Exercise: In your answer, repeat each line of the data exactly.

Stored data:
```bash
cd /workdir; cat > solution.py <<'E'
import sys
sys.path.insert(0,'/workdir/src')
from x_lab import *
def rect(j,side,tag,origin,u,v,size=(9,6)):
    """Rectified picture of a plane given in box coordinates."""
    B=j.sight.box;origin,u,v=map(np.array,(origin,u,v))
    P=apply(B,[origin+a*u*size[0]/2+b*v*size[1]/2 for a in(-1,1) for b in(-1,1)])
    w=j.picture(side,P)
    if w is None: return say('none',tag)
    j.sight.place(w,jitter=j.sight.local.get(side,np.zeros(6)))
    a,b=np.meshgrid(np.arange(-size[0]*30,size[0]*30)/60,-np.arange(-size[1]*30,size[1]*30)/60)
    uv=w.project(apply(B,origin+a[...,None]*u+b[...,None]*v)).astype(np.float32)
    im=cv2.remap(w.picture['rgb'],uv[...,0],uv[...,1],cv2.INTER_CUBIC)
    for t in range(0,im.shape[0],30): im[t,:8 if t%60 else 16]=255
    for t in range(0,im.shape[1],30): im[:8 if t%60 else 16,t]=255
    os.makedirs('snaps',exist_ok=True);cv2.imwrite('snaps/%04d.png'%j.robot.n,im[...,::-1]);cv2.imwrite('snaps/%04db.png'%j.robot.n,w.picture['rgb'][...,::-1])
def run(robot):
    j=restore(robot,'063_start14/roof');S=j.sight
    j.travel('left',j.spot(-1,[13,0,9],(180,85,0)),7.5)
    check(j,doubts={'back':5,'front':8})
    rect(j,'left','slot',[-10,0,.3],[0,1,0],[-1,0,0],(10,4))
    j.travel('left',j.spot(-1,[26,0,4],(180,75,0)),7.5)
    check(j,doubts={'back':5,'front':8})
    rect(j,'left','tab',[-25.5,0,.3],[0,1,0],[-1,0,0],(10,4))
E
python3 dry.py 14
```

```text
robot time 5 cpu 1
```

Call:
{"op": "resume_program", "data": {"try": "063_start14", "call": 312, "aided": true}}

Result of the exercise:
```bash
cd /workdir; cat > solution.py <<'E'
import sys
sys.path.insert(0,'/workdir/src')
from x_lab import *
def rect(j,side,tag,origin,u,v,size=(9,6)):
    """Rectified picture of a plane given in box coordinates."""
    B=j.sight.box;origin,u,v=map(np.array,(origin,u,v))
    P=apply(B,[origin+a*u*size[0]/2+b*v*size[1]/2 for a in(-1,1) for b in(-1,1)])
    w=j.picture(side,P)
    if w is None: return say('none',tag)
    j.sight.place(w,jitter=j.sight.local.get(side,np.zeros(6)))
    a,b=np.meshgrid(np.arange(-size[0]*30,size[0]*30)/60,-np.arange(-size[1]*30,size[1]*30)/60)
    uv=w.project(apply(B,origin+a[...,None]*u+b[...,None]*v)).astype(np.float32)
    im=cv2.remap(w.picture['rgb'],uv[...,0],uv[...,1],cv2.INTER_CUBIC)
    for t in range(0,im.shape[0],30): im[t,:8 if t%60 else 16]=255
    for t in range(0,im.shape[1],30): im[:8 if t%60 else 16,t]=255
    os.makedirs('snaps',exist_ok=True);cv2.imwrite('snaps/%04d.png'%j.robot.n,im[...,::-1]);cv2.imwrite('snaps/%04db.png'%j.robot.n,w.picture['rgb'][...,::-1])
def run(robot):
    j=restore(robot,'063_start14/roof');S=j.sight
    j.travel('left',j.spot(-1,[13,0,9],(180,85,0)),7.5)
    check(j,doubts={'back':5,'front':8})
    rect(j,'left','slot',[-10,0,.3],[0,1,0],[-1,0,0],(10,4))
    j.travel('left',j.spot(-1,[26,0,4],(180,75,0)),7.5)
    check(j,doubts={'back':5,'front':8})
    rect(j,'left','tab',[-25.5,0,.3],[0,1,0],[-1,0,0],(10,4))
E
python3 dry.py 14
```

```text
robot time 5 cpu 1
```

Call:
{"op": "resume_program", "data": {"try": "063_start14", "call": 312, "aided": true}}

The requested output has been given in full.